Dass Nathanael geheilt scheint, eröffnet ausgerechnet eine erneute Begegnung mit dem Wetterglashändler Coppola, der ihm dieses Mal allerdings Brillen und Ferngläser anbietet. Allein dadurch, dass der der deutschen Sprache nur mäßig mächtige Glashändler die Brillen als Augen bezeichnet, »sköne Oke« (25/[27]), vermag er Nathanael zunächst tief zu verunsichern. Der in der Vielzahl ausgepackter Brillen eine unendliche Anzahl bunter Augen erblickende Nathanael scheint sein waches Bewusstsein zu verlieren, mithin eine fixe Idee zu verfolgen,9 und fleht schreiend um ein Ende des Augenspukes. Als Coppola die Brillen daraufhin einpackt und ihm Ferngläser anbietet, beruhigt sich Nathanael: »Sowie die Brillen fort waren, wurde Nathanael ganz ruhig und an Clara denkend sah er wohl ein, dass der entsetzliche Spuk nur aus seinem Innern hervorgegangen […]« (26/[28]).
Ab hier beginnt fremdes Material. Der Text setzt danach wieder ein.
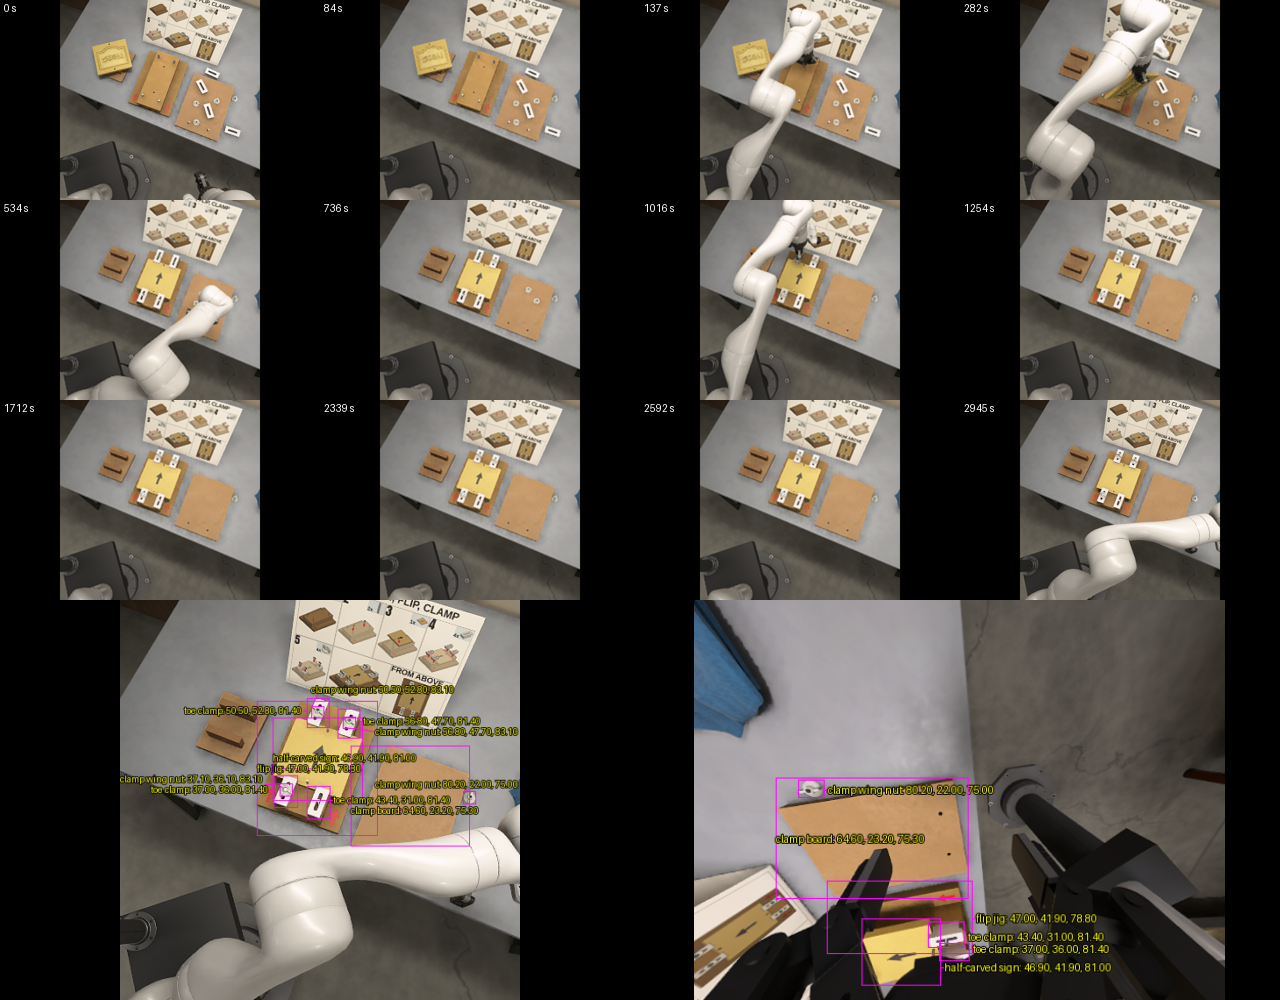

Auch nachdem Coppola ihm ein Fernglas verkauft und sich unter höhnischem Gelächter verabschiedet hat, das Nathanael als Spott über einen zu hohen Preis interpretiert, kommt er auf Clara zurück: »›Clara‹, sprach er zu sich selbst, ›hat wohl Recht, dass sie mich für einen abgeschmackten Geisterseher hält‹« (27/[29]). Und so scheint er mit Hilfe der Gedanken an Clara auch deren Überzeugungen übernommen zu haben.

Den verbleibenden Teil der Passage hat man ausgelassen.